Inzwischen ist die ganze vor knapp 30 Jahren aus dem brotseligen Sauerland abgewanderte Steinhoff-Familie brotlos. Nicht, weil wir verarmt wären. 😉 Sondern unserer Gesundheit zuliebe.
Bei der Sippe in NRW stieß diese Konsequenz auf wenig Verständnis. Um es ganz vorsichtig auszudrücken.
„Für euch haben wir dann gar nichts mehr anzubieten.“
„Wie? Ihr esst kein echtes Sauerländer Graubrot mehr? Das ist aber doch soooo wichtig!“
Solche Sätze prasselten auf uns ein. Wie zu erwarten war. Den Vogel schoss aber eine liebenswerte Tante ab, als sie ihrem deutlich schlanker und fitter gewordenen Bruder ins Gewissen redete.
„Jeder Arzt kann dir sagen, wie wichtig Vollkornbrot ist. Nur die Wurst und das ganze fette Fleisch essen, das kann doch nicht gesund sein!“
Im Grunde hat die fleischfeindliche Metzgersgattin nicht einmal vollkommen unrecht. Die Basis der primalen Ernährung bildet keineswegs fettes Fleisch. Das idealerweise frisch erlegte Wildbret liegt bei uns auf Massen von grünem Gemüse. Aber das tierische Fett schreckt uns nicht. Im Gegenteil.
Bei allen Fetten ist entscheidend, dass sie möglichst wenig verändert wurden. Einer während der Herstellung erhitzten Wurst werde ich einen luftgetrockneten Rohschinken jederzeit vorziehen. Und kurzgebratene Leber einem stundenlang gekochten Gulasch.
„Bunt“ gemischte Eiweiße mit gesättigten Fetten auf naturbelassenem Salat oder rohem Gemüse, das ist meine erste Wahl für die Hauptmahlzeit. Und sonst gibt es vor allem Eier.

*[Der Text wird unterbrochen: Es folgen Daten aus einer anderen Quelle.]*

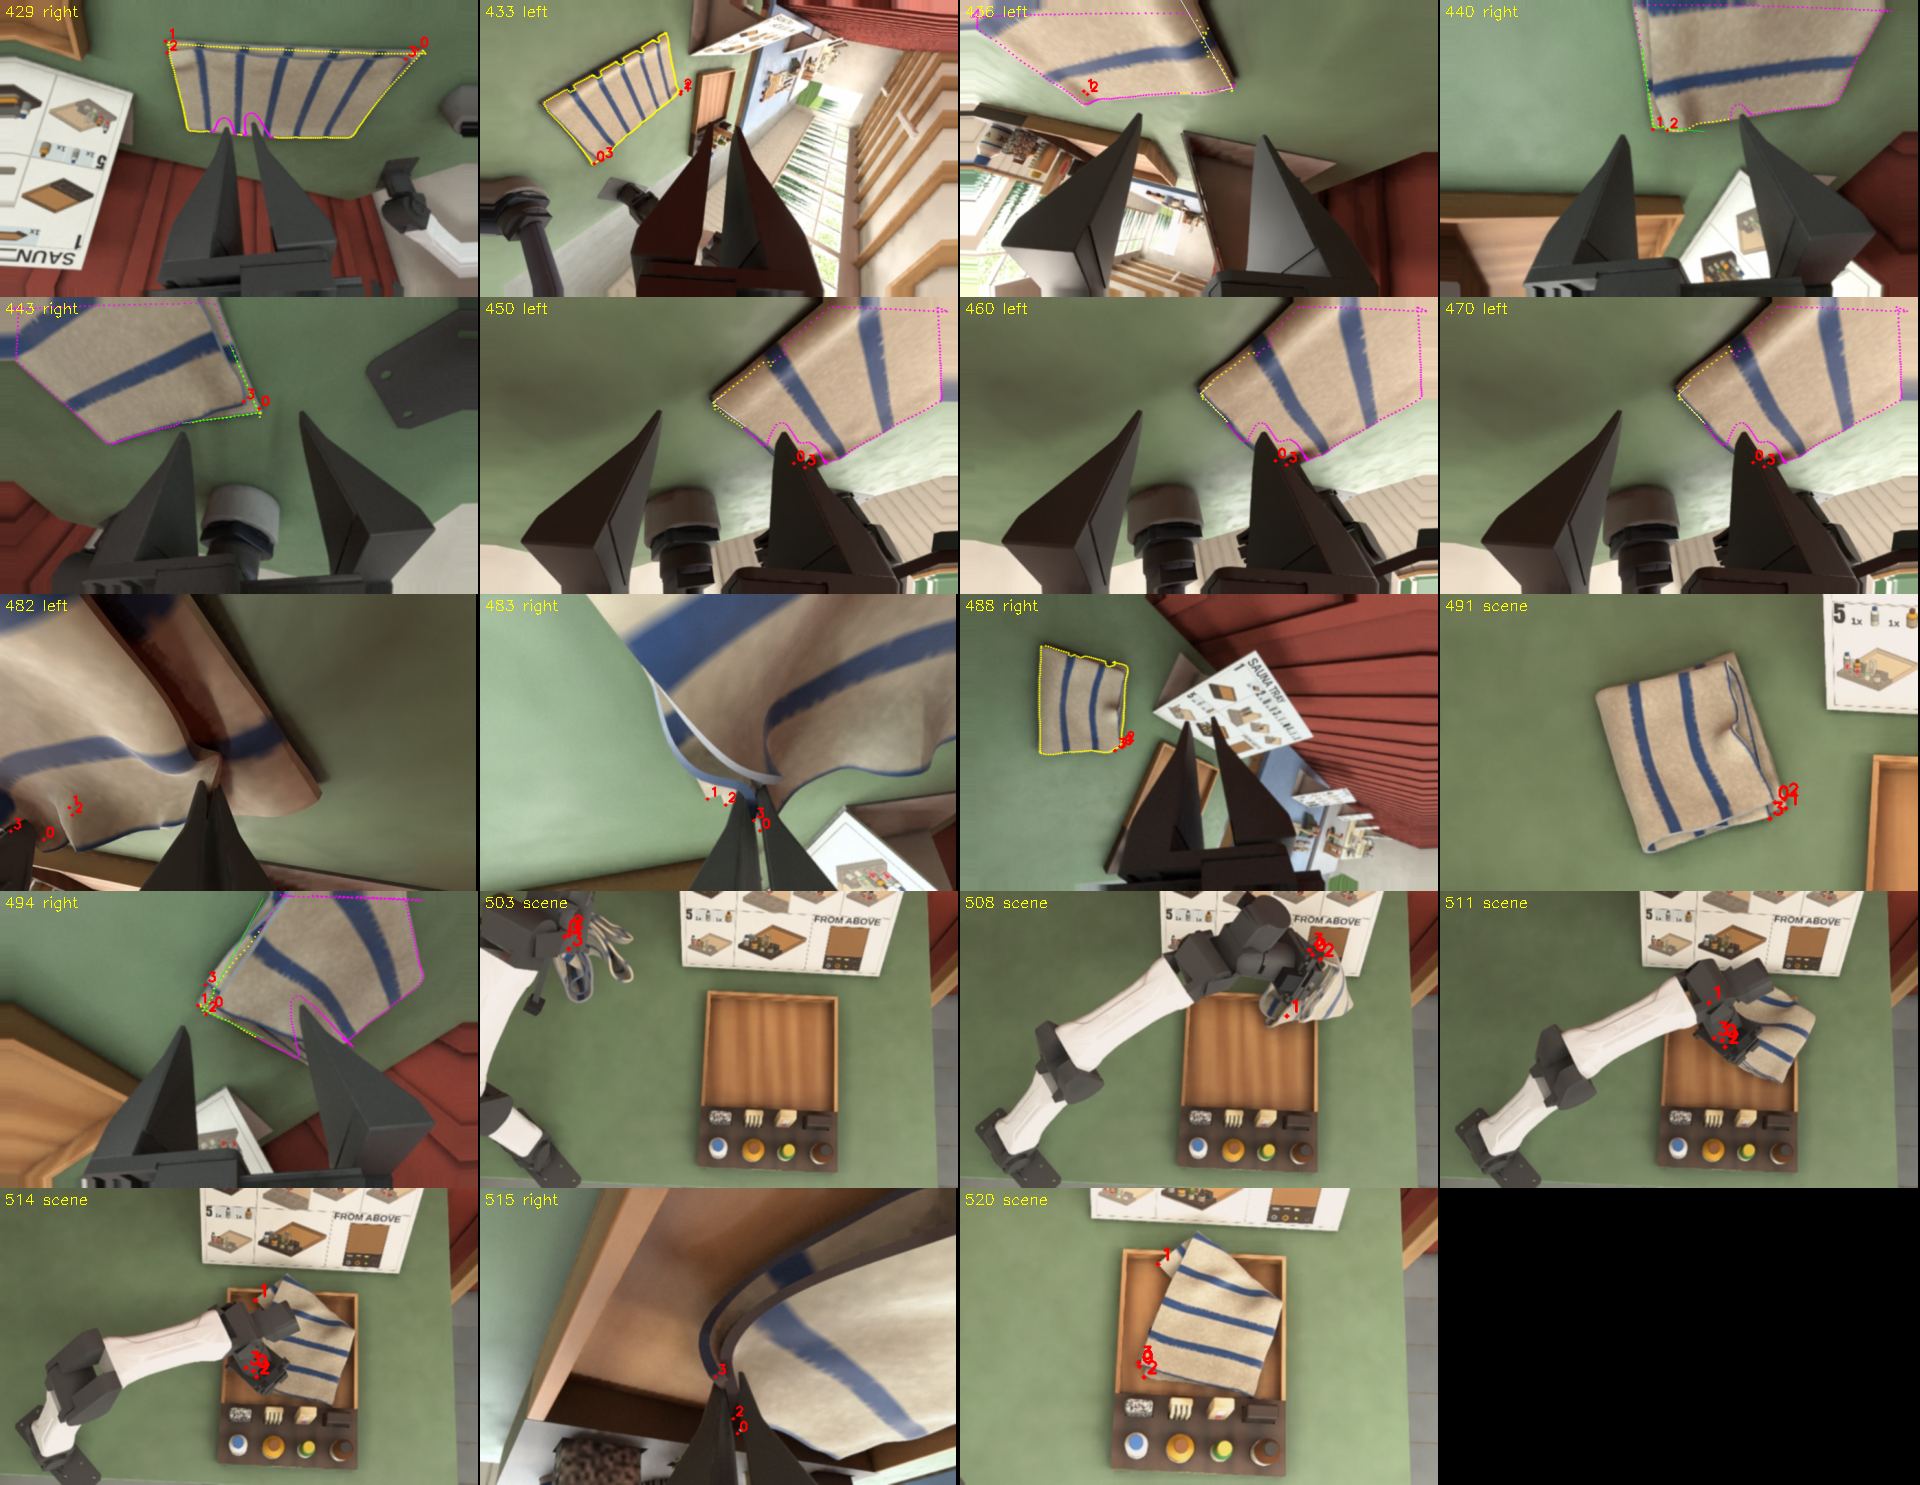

Sicher, neumodischer Kram wie Blutwurst, Eier von auf Legeleistung gezüchteten Hühnern, Olivenöl (gerade mal ein paar Tausend Jahre bekannt) und Joghurt, hätten unsere Vorfahren mit identischem Gen-Bestand bestimmt irritiert. Aber das Leben heute ist weder freie Wildnis noch mit Liebe behüteter Ponyhof. Seinerzeit war das Dafür kein Zuckerschlecken wie bei uns. Aber dazu mehr in einem anderen Blog-Post. Stay tuned!
Sehr schön beschrieben und wunderbar zu lesen.
Ich bekomme Appetit auf Wurst und ich hoffe, dass die bayerische Metzgerinnung nichts einzuwenden hat.